OncoFEM is a software tool to perform numerical simulations of tumours based on medical image data or academic geometries, providing a possible tumour evolution. The software is written to speed up the development towards an increasing demand for patient-specific simulations, with the ultimate goal of supporting clinicians in their treatment planning, i. e. medication, surgical interventions, classifying of severness. The structure and workflow of OncoFEM is kept general, to be open for the inclusion of different types of tumours, organs or tissues. Nevertheless its initial implementation is written for the simulation of diffusive astrocytomas (brain tumour), such as Glioblastoma multiforme (GBM). The software divides into the preprocessing of medical images and a simulation core module. A pre-processing entity is already implemented, that homogenises MRI input data and segments the tumour and heterogeneous compartments of the brain. Numerical calculations can be performed by a combination of a macroscopic base model with process models on the microscale, that mimic the cell behaviour of cells and cell cohorts. For demonstration already the implementation of a two-phase model in the continuum-mechanical framework of the Theory of Porous Media is chosen, according to the tumour microenvironment based on Wolf et al. [1]. In OncoFEM, the problem is modelled with a porous approach of a solid extracellular matrix and an intercranical fluid, wherein mobile cancer cells are resolved and measured with a molar concentration. The processes on the microscale are assumed with a logistic Verhulst equation for the mobile cancer cells that can be coupled to a solid growth term. In case of growing tumour mass fluid will be accumulated in the affected areas and a swelling can be observed. The defined set of governing equations is then solved with the finite element method using the software package FEniCS [2].

The uploaded virtual box is a virtual machine of a linux mint 21.2 cinnamon, 64 bit system and 8 GB RAM. The machine contains the pre-installed version of OncoFEM version 1.0, that corresponds to its related publication. The virtual machine need to be imported in Oracle VM VirtualBox.

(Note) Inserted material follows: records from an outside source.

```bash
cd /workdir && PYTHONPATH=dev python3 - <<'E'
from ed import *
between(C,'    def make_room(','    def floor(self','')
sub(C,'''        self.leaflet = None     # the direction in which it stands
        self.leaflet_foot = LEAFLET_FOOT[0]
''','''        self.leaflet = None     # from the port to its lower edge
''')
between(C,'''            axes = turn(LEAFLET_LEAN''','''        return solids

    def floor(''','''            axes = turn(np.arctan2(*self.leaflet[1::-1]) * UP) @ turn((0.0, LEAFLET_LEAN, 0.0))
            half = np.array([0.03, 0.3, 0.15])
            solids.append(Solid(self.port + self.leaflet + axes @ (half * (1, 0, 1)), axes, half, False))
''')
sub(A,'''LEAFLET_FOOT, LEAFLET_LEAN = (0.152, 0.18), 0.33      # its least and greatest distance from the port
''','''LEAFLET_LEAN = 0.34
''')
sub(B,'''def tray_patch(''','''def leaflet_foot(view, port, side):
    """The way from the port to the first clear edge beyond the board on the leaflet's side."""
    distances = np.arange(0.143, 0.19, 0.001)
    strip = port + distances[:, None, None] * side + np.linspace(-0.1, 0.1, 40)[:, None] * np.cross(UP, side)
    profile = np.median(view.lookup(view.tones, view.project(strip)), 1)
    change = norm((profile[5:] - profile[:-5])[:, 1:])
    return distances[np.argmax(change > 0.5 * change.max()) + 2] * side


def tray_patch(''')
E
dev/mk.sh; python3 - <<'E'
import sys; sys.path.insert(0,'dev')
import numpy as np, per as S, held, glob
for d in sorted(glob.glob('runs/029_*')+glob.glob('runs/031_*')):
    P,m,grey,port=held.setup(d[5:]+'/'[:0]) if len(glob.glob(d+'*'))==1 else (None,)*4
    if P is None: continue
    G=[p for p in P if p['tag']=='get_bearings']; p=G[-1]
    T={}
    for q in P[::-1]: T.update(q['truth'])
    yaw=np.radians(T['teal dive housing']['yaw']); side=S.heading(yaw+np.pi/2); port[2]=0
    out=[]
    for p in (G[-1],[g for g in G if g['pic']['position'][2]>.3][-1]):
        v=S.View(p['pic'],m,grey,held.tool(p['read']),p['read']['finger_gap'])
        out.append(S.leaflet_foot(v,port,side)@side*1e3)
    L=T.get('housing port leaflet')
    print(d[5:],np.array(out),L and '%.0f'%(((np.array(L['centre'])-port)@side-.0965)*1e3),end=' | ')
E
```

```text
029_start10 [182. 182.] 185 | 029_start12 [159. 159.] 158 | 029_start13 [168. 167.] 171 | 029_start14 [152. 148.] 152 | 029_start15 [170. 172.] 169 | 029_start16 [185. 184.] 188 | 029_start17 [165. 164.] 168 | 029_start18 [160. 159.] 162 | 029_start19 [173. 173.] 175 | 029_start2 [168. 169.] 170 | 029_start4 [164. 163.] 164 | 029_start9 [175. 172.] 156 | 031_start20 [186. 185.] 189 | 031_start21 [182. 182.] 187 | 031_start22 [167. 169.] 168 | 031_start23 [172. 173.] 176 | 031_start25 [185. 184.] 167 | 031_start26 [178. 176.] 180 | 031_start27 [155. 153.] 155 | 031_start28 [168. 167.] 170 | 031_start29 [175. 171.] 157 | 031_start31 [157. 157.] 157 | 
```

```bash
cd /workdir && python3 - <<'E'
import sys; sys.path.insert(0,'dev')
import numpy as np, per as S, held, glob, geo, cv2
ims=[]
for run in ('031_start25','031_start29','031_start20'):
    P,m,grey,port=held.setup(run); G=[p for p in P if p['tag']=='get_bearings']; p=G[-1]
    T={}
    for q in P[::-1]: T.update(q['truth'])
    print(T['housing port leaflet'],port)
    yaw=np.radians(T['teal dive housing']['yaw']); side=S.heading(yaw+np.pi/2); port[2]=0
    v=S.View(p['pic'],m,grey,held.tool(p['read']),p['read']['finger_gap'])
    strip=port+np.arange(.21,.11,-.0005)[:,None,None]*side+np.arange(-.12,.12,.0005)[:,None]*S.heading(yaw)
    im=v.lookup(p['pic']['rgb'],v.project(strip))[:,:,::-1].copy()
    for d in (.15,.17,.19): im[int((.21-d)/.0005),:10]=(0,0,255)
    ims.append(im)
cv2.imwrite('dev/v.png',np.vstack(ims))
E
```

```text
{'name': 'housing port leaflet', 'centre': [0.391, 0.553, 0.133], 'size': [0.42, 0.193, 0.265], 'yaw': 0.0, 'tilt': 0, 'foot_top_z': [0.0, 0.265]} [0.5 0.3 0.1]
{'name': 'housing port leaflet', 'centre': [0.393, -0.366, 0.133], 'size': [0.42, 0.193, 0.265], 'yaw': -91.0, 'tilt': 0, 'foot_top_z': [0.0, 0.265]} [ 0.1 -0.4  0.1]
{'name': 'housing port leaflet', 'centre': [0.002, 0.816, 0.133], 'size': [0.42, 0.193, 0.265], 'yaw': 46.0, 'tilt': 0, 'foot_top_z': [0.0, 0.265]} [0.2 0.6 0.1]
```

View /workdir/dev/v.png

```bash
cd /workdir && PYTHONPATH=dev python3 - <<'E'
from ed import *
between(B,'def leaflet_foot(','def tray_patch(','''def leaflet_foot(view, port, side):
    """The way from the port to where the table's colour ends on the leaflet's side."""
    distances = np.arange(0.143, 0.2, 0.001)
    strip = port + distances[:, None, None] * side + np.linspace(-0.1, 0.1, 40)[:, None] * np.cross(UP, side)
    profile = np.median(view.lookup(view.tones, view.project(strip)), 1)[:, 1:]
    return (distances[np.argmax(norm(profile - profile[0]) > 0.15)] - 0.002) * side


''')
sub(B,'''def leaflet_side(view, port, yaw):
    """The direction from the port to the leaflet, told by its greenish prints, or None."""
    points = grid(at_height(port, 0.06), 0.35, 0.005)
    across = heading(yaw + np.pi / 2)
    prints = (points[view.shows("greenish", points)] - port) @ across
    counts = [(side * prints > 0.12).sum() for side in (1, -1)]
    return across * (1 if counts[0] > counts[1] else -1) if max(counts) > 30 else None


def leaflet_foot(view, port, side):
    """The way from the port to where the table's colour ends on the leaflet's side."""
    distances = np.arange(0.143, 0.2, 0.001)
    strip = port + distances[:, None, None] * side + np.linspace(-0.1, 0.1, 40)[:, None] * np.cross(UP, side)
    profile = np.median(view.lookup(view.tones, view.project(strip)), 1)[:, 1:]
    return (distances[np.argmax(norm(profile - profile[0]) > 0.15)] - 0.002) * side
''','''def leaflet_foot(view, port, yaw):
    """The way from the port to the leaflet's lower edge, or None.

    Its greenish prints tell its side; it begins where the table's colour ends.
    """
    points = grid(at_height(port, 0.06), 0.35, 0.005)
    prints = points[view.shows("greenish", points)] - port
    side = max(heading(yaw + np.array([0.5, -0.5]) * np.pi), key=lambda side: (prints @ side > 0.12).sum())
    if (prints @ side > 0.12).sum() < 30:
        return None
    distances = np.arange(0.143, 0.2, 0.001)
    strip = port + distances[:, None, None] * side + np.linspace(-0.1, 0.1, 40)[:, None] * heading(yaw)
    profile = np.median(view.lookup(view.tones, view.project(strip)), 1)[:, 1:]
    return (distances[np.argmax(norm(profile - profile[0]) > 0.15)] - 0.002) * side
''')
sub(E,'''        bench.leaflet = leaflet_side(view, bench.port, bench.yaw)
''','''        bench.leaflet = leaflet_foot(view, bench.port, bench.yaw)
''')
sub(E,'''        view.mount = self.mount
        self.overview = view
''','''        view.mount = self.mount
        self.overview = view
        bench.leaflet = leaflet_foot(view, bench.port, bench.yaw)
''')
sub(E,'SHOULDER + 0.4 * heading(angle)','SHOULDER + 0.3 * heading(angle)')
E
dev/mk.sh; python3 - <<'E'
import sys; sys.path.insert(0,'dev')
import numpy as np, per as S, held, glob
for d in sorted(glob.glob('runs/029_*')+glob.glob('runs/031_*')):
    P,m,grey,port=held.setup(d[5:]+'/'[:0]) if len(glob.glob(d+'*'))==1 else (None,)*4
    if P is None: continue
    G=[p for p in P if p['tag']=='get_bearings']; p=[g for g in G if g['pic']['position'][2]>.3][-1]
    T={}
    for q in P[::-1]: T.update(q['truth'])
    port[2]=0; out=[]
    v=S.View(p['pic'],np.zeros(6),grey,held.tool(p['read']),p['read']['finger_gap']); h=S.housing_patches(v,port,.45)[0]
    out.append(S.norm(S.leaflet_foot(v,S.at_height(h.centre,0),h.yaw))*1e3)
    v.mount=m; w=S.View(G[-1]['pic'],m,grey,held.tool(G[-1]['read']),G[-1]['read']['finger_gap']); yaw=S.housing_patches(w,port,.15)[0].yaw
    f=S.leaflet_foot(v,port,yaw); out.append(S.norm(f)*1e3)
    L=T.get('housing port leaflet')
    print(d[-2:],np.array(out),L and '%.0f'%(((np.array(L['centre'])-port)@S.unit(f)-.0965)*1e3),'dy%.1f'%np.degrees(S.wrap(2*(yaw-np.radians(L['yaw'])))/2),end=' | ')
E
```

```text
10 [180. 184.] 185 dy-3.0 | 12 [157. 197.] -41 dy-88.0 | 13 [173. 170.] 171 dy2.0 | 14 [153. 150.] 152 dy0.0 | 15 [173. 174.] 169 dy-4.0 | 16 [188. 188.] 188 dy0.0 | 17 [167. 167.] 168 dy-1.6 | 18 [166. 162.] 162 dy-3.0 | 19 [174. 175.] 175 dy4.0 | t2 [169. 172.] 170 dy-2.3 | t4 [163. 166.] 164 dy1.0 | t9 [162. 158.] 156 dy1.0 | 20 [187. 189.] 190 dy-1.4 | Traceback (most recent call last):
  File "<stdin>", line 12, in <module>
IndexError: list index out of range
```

Username: oncofem password: 0000

The pre-installed version of oncofem is implemented in a conda environment that is activated with the terminal command

$conda activate oncofem

The Software can be found in /home/oncofem/Software/OncoFEM with the sub-folder for the tutorials, that can be run with

$python3 tut_0*

Of course, the tutorials will only run, if the system meets the necessary requirements. The tutorials (1, 2, 3, 6, 7) where performed on a local machine (intel cpu i7-9700k with 3.6 GHz, 128 GB RAM). The tumor segmentation (tutorial 4, 5) have been tested on a different machine with a gpu (Nvidia a40, 48 GB VRAM, 32 core AMD epyc type 7452) and the one_file_tumor_segmentation.py. For testing, the discretisation in space is decreased, compared to the results published in the respective paper.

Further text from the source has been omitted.